MEN 1 [pituitary tumour, parathyroid hyperplasia/tumour, pancreatic tumours (most commonly gastrinoma / insulinoma)]. Also known as Wermer’s syndrome.

Hyperparathyroidism is the most common and earliest feature of MEN1 ( 80-95%). Usually all four glands become hyperplastic.

Neoplastic transformation of pancreatic islets is the second most common manifestation of MEN1 (80%). Gastrinomas are the most common (presenting with peptic ulcer disease and diarrhoea. Insulinomas are the second most common. Pituitary tumours occur in 50-70% of cases.
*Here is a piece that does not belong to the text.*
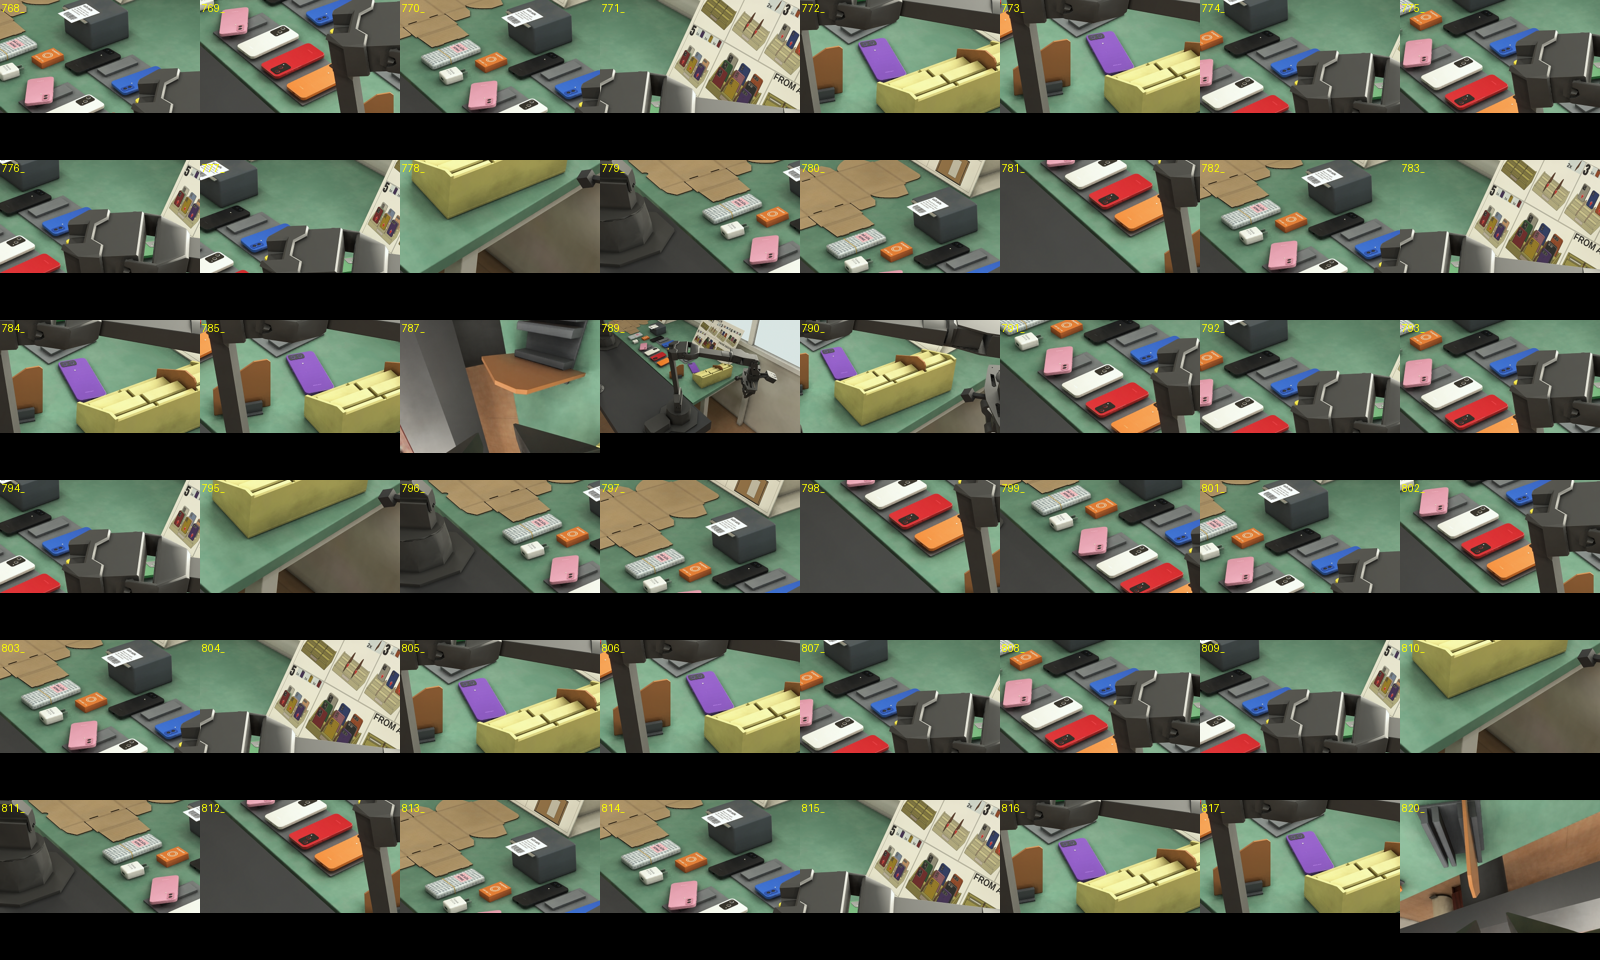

Familial multiple endocrine neoplasia type 1 (MEN1) is a rare autosomal dominant disorder. The MEN1 gene on chromosome 11q13 has been cloned and mutations identified. The gene emcodes a protein called menin which acts as a tumour suppressor gene.

MEN 2

MEN 2a is associated with medullary thyroid carcinoma (MTC), parathyroid tumours

(10-20%) and pheochromocytoma (20-50%).

MEN 2b is associated with presentation of medullary thyroid carcinoma, parathyroid tumours and pheochromocytoma + ganglioneuromatosis (pathognomonic), and marfanoid habitus.